Relatives: Son of Margaret Mackie. Husband of Ann Peterkin Stone Condition: Sound Material: Sandstone Length: 1.96 Breadth: 0.82 Depth: 0.19 Inscription Condition: Mostly decipherable Inscription Technique: Incised Mason: Not known Pre 1855 no. 29 ( What's this? )

Monument Inscription

ERECTED
BY
WILLM DOUGLAS,
IN MEMORY OF HIS MOTHER
MARGARET MACKIE
RELICT OF THE LATE HUGH DOUGLAS
WHO DIED 7TH MAY 1870.
AGED 88 YEARS
ALSO OF
ANN PETERKIN, HIS WIFE
WHO DIED 2[9]TH JUNE 188[ ]
AGED 70 YEARS
WILLIAM DOUGLAS
DIED 16TH NOVR 1892 AGED 82 YEARS

Family History

This memorial stone, dedicated by a man named William Douglas, is a bit of an enigma. The stone is of the flat slab type made of local whinstone and very simply inscribed. At the dates in which the persons commemorated died, the fashion was for upright stones. Sometimes old well worn and unidentifiable stones were re-used and this may have been the case in this instance. The fact that William Douglas was a joiner to trade may have given him a connection with the local gravedigger who was responsible for the management of lairs and old stones.

William was not a son of Mearns, having been born in Livingston, West Lothian, in 1811. His parents were Hugh Douglas (Coachman) and Margaret Mackie. It may have been through his father’s employment that William came to the Mearns where on 21st November 1848, he was to marry his first wife Ann Peterkin. Ann was the daughter of a soldier James Peterkin and his wife Margaret King.

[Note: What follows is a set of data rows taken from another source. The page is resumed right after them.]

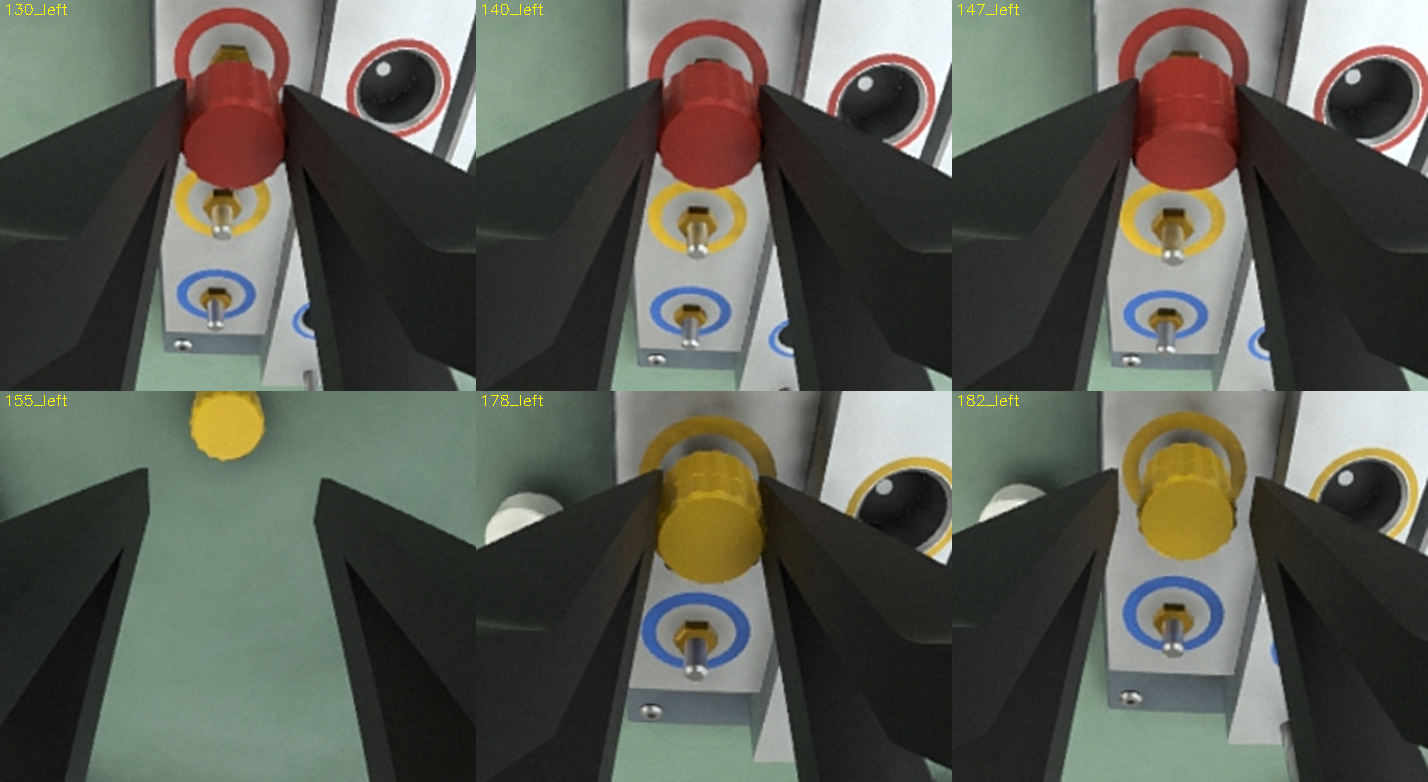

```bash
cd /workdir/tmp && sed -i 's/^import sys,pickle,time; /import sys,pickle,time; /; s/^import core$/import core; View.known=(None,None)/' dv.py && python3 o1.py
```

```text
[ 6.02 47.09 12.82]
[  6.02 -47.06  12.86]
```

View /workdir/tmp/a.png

There do not appear to have been any children from this marriage and the fact that Ann was to suffer from a heart condition over many years may have been a contributory factor to this situation. William meanwhile appears to have changed his occupation to that of grocer, and the couple were residing at Wardhill Mearnskirk. Ann died at this address aged seventy years in 1888, suffering from senile gangrene.

William, as a very old man, married Hillary Park and moved from the Mearns to 6 Cleveland Street in Partick where he died aged eighty-one years in 1892.